66. Someone Like Me

66 7 38
                                    

A/N: My partner genuinely broke the bumper off my car somehow before leaving it, and they "don't remember how it happened," so I'm just staring at it angrily trying to figure out if it's a duct tape solution type of job. I want to scream into an endless abyss. Enjoy an update while I just sit here stewing about it.
I wrote and rewrote and edited this chapter so many times. It literally looks nothing like the first version. That's why I write chapters several days before they are ever posted, because this took multiple days to be what I wanted it to be.
Also the final round of edits on it were not sober edits, RIP for the typos lol
______________

Harry's POV

I'd just quit.

What was I thinking? Was I insane? I had to be insane? After all that... after everything Louis had done for me... I'd literally just done that.

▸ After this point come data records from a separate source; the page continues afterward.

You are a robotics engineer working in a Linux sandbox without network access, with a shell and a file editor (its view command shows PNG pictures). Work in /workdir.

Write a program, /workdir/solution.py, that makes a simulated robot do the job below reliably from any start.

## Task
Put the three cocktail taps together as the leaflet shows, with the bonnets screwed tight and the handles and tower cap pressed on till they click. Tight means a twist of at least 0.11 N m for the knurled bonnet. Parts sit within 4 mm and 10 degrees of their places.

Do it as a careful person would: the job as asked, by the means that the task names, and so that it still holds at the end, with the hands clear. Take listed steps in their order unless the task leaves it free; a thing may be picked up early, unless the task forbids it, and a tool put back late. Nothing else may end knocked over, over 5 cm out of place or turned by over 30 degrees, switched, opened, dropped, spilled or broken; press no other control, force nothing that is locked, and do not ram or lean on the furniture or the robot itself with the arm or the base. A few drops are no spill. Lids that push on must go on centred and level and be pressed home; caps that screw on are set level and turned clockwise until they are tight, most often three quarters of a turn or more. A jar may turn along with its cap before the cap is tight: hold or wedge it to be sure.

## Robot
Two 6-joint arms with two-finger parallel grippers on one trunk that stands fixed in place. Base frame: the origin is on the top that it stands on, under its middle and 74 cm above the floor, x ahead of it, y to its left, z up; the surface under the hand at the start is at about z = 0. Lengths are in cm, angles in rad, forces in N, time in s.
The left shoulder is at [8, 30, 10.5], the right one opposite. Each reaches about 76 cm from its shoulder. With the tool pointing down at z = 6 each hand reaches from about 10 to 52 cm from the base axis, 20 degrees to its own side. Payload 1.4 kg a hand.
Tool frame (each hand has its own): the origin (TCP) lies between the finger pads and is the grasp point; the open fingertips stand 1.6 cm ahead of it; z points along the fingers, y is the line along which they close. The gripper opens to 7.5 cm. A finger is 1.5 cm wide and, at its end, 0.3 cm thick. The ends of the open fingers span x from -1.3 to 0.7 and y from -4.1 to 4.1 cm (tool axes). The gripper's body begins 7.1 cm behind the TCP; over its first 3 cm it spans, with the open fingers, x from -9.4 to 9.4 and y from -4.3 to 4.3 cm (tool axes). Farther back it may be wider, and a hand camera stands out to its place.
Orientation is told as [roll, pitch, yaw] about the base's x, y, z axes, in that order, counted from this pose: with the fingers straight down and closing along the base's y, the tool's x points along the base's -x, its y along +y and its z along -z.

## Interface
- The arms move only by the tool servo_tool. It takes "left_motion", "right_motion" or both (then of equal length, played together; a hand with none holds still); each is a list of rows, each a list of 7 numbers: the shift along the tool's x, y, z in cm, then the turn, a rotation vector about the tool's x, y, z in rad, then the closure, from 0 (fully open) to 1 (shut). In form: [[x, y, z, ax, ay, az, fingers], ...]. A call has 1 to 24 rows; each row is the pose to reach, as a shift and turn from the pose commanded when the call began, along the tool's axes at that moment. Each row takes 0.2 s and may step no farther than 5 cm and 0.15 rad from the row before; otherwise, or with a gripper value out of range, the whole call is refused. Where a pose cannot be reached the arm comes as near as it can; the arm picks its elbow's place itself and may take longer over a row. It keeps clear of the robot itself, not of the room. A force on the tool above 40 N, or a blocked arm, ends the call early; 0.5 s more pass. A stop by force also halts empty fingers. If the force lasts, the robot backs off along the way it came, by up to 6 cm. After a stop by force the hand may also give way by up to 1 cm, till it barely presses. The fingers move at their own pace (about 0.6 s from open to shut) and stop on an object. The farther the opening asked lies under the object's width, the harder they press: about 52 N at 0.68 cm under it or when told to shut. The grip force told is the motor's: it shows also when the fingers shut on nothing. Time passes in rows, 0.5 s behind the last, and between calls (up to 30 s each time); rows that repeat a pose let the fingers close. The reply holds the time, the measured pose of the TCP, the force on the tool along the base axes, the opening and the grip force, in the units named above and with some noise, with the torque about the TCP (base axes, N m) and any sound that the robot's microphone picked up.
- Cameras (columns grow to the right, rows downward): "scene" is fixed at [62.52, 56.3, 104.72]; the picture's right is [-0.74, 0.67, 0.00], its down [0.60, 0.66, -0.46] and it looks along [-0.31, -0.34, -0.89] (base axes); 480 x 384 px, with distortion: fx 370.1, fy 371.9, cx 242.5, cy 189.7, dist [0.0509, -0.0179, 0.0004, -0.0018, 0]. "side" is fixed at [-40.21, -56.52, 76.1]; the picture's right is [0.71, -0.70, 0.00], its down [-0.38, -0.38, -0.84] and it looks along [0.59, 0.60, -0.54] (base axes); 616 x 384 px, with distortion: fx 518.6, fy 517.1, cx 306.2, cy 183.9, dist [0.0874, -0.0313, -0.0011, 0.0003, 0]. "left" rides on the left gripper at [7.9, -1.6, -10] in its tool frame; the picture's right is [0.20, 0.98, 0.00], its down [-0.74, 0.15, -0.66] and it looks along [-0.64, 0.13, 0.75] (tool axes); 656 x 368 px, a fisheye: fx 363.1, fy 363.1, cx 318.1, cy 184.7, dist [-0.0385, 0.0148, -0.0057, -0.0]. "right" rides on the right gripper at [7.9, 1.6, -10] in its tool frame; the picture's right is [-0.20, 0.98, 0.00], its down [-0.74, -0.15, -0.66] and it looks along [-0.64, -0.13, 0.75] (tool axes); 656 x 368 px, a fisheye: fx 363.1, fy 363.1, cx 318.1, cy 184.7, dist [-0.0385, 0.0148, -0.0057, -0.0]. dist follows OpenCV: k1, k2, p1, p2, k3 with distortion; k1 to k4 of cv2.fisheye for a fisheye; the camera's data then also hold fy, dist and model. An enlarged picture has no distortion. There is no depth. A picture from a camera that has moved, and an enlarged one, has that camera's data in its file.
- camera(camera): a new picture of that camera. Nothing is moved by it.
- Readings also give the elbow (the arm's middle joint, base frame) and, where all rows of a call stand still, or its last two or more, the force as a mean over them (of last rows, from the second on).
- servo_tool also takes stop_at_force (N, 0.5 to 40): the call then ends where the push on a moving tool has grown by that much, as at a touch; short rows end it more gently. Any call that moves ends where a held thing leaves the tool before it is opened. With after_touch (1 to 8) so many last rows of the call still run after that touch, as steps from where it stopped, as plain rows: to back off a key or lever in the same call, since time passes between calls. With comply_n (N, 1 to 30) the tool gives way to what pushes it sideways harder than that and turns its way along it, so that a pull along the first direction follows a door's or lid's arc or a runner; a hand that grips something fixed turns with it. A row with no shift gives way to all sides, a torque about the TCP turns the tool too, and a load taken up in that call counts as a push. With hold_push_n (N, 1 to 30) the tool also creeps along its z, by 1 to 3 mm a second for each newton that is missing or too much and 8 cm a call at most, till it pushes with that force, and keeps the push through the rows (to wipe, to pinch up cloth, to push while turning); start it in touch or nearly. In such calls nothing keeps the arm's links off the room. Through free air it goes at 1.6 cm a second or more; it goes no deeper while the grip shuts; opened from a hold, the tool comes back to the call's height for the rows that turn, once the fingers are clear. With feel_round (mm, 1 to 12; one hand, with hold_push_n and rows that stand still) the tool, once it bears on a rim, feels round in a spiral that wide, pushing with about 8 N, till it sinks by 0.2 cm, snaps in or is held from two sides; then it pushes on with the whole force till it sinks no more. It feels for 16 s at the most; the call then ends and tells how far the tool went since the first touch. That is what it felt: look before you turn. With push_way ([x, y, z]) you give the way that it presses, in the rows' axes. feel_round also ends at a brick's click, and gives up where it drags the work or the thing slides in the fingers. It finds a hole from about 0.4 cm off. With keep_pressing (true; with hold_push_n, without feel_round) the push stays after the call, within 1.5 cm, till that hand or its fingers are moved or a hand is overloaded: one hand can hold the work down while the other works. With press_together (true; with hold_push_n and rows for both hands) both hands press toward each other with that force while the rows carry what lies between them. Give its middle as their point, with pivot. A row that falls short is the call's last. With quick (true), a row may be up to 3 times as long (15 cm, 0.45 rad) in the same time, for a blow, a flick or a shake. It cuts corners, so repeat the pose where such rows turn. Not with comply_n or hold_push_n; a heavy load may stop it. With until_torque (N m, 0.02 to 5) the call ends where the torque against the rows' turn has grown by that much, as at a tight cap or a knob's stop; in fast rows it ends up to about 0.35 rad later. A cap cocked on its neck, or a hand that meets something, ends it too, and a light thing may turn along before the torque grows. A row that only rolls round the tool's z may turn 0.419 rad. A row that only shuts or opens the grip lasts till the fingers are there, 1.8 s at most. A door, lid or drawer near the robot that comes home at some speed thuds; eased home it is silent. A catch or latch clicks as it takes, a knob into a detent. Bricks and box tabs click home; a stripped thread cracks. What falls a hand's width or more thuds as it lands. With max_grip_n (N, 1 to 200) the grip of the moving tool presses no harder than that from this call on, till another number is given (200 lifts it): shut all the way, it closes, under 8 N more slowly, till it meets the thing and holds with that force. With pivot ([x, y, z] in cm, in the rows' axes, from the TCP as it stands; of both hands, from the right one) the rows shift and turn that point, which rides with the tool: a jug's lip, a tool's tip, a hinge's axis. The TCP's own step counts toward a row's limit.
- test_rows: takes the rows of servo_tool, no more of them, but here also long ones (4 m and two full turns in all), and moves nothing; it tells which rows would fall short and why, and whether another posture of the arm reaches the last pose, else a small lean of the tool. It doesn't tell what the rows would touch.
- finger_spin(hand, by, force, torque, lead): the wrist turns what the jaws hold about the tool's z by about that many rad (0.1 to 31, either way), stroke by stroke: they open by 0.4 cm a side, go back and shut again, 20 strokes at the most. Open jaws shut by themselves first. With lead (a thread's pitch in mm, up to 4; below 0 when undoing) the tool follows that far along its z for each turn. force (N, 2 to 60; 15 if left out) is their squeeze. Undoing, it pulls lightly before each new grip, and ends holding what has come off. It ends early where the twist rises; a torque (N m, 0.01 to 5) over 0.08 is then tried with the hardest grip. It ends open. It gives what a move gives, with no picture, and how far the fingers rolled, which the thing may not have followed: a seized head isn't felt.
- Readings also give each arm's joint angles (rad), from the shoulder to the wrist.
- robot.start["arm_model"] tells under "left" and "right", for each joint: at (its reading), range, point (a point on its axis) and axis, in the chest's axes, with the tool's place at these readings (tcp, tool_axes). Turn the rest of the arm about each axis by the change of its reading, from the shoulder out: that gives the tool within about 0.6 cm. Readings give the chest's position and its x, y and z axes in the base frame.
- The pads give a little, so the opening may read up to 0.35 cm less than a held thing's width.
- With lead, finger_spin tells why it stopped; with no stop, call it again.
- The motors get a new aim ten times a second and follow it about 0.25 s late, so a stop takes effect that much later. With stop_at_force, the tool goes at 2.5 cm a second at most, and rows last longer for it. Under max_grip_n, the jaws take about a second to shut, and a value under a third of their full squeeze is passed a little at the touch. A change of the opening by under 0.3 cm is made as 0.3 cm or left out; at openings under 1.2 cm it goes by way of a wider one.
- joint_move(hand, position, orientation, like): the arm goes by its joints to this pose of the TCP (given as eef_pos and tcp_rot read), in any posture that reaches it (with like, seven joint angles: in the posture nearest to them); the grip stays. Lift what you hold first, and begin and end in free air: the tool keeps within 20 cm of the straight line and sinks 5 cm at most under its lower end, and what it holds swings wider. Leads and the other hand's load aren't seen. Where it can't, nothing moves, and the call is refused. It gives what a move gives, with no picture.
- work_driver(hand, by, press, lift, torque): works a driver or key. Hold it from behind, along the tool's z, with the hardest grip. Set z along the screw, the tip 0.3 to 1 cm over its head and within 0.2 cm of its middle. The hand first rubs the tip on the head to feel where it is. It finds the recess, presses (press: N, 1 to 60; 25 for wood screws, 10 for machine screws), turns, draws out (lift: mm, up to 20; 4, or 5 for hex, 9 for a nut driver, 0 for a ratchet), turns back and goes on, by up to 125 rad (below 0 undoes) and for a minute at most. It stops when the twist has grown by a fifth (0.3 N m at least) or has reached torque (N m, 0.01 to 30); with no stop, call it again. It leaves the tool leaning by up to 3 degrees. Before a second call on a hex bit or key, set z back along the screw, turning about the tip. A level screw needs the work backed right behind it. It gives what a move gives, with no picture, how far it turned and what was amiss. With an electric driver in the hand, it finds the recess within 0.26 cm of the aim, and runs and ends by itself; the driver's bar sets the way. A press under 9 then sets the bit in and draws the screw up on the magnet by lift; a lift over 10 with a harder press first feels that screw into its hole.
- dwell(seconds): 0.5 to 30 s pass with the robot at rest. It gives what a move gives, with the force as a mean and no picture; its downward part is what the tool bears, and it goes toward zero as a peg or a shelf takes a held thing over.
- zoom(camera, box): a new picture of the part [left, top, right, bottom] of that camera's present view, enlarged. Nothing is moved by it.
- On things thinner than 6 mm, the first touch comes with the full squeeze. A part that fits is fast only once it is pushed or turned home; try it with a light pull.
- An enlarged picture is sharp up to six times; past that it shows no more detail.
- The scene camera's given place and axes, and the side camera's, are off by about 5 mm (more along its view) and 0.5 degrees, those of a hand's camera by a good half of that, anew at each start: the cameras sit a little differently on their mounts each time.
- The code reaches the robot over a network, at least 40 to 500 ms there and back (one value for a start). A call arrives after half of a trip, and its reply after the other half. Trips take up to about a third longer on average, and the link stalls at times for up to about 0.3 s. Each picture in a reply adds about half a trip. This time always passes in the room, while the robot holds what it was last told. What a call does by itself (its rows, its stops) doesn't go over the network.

It didn't feel real by the time I'd made it out of the lobby. Even with the adrenaline still coursing through my body, it still didn't feel real. Not even the security trailing behind me, no doubt making sure I left, felt real. It all felt like a dream.

Throwing my badge back at the closed glass doors behind me didn't feel real either, but I still did it as hard as I could. It hit with an unsatisfying clatter, but I didn't even stop to watch it. I just kept storming away from the building.

I just quit.

No more label. No more Harry Styles the superstar. Well, that was a little dramatic. I was still me. Wasn't that the whole thing we'd been talking about in therapy? Wasn't that the very thing I was supposed to be working on? I was sure we'd talked about something similar. I'd have been able to recall it if not for the way that my brain was spinning.

I kept on across the parking lot with the same angry adrenaline. This had been a very sudden decision. There wasn't much of a plan.

I hadn't been treated right by the label on Friday. I was regularly not treated right (that's just how the music business worked), but I'd really not been treated right on Friday. I knew that with a new clarity all the sudden. I deserved better. I shouldn't have ever been put in that position.

Then Melvin had said that, and I'd just snapped. I'd snapped like a rubber band held too tight until all of the fibers gave out at once. It was loud. It was ugly. I couldn't take it back.

Melvins use of that stupid word wasn't even that bad. Was I just overreacting? Louis seemed sure that I wasn't. He seemed kind of in awe of me actually.

I started pacing my way down the street. Louis had yelled at me to call Naomi, and in a corner of my brain, I knew that's exactly what I should have been doing, but I just kept walking. The streets were familiar. I hadn't walked that way in a very long time, at least not sober. I'd been high all the times I'd walked home the previous month.

I'd managed to make a whole album while on drugs, but I couldn't get through an single argument with Melvin sober. That was so pathetic. Louis had literally bent over backwards to make sure I could have a career despite my issues, and I'd just shit all over it infront of him.

As the adrenaline faded in to the autumn breeze, I started to feel more panicked. What I'd just done wasn't something I could take back. I'd messed up badly. I had no idea what happened next, but what I did know was that my heart was beating faster, and my brain was speeding up. My fingertips started to feel numb with anxiety.

Get high.

That wasn't a nice voice. It was pervasive and ever present, looking for moments of weakness so slip the suggestion in. I was definitely weak at the moment. Life changes were big triggers, and ending my contract infront of everyone like that was kind of a huge life change.